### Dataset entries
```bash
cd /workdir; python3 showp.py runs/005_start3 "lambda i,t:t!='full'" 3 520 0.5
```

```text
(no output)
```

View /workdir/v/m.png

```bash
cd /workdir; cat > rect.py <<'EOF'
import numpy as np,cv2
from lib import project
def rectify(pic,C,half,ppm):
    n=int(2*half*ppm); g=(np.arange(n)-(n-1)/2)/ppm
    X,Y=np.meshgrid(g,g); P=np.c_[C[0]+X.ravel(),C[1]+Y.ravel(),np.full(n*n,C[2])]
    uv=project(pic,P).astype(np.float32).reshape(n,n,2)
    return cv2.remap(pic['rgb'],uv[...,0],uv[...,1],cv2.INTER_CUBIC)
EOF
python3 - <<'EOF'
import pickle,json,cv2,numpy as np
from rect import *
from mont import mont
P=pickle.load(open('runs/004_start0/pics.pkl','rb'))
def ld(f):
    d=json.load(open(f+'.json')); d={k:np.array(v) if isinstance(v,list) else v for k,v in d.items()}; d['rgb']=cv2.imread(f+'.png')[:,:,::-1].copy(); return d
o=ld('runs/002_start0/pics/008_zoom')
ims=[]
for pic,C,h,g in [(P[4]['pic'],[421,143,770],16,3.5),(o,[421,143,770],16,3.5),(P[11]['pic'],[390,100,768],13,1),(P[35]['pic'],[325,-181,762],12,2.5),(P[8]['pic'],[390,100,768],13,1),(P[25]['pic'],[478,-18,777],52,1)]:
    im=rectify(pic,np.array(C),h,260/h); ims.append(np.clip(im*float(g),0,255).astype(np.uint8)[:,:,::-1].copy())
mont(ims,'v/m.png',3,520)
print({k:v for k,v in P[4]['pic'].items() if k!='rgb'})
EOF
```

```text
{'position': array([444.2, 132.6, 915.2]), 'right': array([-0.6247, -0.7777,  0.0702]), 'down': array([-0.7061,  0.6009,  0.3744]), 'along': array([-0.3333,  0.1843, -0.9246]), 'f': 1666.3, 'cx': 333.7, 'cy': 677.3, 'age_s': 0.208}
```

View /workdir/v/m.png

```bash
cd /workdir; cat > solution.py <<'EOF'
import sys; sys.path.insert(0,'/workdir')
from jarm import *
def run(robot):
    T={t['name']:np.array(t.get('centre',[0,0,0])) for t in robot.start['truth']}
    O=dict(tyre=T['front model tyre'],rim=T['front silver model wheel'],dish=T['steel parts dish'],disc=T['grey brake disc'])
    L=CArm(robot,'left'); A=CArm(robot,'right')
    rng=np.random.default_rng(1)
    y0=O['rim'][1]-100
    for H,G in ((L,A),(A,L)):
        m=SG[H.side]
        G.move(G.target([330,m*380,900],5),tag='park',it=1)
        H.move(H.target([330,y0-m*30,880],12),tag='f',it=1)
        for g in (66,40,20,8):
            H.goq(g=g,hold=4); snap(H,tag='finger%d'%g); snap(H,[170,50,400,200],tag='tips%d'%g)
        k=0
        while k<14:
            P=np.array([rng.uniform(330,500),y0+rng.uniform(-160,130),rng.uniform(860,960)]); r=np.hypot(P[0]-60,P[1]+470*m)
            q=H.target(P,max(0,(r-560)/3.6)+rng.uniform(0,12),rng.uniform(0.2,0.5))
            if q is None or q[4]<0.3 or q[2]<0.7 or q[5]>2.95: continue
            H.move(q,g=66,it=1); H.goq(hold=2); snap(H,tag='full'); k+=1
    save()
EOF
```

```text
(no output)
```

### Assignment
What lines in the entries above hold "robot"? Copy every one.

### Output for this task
def run(robot):
    T={t['name']:np.array(t.get('centre',[0,0,0])) for t in robot.start['truth']}
    L=CArm(robot,'left'); A=CArm(robot,'right')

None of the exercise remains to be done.